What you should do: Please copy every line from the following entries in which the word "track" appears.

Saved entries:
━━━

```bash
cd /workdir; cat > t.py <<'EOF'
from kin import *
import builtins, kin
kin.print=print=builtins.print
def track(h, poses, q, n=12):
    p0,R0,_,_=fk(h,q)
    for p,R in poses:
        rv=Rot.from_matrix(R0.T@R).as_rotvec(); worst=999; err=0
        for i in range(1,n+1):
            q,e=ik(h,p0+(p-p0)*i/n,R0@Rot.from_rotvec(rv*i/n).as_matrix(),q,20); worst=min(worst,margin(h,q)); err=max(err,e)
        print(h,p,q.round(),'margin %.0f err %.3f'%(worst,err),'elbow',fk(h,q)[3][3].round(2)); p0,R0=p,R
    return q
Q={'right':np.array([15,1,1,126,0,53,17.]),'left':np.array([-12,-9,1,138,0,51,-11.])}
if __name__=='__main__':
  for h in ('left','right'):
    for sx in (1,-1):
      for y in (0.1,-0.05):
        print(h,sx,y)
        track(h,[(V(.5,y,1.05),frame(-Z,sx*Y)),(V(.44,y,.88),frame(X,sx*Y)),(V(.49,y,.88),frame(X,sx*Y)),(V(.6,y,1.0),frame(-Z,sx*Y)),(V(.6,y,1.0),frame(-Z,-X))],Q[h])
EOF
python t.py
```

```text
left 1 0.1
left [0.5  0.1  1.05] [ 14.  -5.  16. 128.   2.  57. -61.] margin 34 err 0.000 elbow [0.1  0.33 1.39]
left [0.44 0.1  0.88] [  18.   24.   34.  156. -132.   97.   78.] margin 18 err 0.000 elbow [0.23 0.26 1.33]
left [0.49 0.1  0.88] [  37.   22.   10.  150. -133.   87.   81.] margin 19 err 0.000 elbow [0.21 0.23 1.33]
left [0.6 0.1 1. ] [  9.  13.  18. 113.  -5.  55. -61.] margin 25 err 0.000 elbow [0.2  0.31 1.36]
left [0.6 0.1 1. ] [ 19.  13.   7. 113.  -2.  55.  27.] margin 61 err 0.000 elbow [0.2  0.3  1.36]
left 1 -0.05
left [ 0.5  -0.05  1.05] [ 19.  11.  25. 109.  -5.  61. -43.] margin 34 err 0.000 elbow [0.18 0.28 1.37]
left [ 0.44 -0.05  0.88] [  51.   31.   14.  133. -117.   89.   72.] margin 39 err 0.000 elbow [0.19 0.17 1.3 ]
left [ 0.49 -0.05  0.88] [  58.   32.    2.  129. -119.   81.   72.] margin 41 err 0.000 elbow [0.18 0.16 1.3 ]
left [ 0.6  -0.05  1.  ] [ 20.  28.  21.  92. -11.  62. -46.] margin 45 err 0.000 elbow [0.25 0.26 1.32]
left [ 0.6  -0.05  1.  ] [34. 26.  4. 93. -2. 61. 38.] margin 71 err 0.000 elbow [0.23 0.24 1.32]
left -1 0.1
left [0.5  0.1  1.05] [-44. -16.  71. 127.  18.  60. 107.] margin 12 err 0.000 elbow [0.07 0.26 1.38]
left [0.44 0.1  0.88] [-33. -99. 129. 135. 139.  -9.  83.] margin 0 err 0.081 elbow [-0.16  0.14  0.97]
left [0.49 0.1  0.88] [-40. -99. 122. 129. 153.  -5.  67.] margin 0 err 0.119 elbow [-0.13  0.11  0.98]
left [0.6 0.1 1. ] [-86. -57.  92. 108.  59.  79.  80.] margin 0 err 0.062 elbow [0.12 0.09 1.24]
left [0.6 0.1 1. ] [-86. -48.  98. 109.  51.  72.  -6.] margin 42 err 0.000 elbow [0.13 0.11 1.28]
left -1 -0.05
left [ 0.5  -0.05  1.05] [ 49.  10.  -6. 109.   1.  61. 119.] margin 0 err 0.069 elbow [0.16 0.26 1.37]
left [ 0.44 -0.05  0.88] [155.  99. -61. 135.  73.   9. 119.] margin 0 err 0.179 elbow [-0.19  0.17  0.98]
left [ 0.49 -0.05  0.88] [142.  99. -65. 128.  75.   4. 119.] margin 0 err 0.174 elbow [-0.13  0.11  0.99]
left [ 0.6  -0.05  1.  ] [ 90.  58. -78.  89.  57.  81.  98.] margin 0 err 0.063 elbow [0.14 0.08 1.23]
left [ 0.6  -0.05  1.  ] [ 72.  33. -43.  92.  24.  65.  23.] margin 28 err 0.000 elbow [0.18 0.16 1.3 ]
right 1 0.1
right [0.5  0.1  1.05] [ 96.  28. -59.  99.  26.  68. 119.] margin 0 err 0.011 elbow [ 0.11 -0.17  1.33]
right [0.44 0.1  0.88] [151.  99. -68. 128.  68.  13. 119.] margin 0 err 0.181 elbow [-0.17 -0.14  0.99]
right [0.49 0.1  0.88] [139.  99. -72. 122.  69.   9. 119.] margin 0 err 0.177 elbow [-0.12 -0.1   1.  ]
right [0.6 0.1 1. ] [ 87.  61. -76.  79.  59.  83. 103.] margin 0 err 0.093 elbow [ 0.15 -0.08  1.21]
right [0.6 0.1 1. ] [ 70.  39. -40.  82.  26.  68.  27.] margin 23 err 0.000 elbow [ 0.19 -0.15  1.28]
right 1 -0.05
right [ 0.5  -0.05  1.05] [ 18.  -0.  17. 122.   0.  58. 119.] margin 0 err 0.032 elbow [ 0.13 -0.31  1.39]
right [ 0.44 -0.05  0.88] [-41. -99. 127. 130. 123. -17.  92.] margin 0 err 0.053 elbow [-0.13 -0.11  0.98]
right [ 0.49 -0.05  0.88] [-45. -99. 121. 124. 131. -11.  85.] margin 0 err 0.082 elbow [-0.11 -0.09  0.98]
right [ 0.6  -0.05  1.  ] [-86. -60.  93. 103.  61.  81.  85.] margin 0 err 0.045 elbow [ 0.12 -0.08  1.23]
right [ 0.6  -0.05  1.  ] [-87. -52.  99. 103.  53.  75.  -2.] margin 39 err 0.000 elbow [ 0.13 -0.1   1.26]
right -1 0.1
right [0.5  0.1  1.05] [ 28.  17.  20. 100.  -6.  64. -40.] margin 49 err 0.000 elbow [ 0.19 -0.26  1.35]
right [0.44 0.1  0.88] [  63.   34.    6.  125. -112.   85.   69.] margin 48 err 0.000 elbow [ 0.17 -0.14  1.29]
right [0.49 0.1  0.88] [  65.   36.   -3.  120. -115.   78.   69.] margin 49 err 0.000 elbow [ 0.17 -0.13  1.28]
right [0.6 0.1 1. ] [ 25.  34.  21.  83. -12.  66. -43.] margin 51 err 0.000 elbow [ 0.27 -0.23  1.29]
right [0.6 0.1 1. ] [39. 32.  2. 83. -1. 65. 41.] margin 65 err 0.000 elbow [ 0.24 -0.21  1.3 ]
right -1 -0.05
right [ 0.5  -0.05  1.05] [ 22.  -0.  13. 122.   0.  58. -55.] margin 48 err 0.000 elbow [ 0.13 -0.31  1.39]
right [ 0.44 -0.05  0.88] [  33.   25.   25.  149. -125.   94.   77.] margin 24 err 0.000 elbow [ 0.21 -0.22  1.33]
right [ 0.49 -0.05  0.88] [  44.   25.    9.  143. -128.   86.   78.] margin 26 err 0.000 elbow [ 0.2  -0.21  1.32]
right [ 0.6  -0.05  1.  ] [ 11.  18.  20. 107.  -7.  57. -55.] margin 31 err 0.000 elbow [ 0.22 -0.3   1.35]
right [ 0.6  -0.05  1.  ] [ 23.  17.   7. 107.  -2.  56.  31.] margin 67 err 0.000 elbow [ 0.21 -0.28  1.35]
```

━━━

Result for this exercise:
def track(h, poses, q, n=12):
        track(h,[(V(.5,y,1.05),frame(-Z,sx*Y)),(V(.44,y,.88),frame(X,sx*Y)),(V(.49,y,.88),frame(X,sx*Y)),(V(.6,y,1.0),frame(-Z,sx*Y)),(V(.6,y,1.0),frame(-Z,-X))],Q[h])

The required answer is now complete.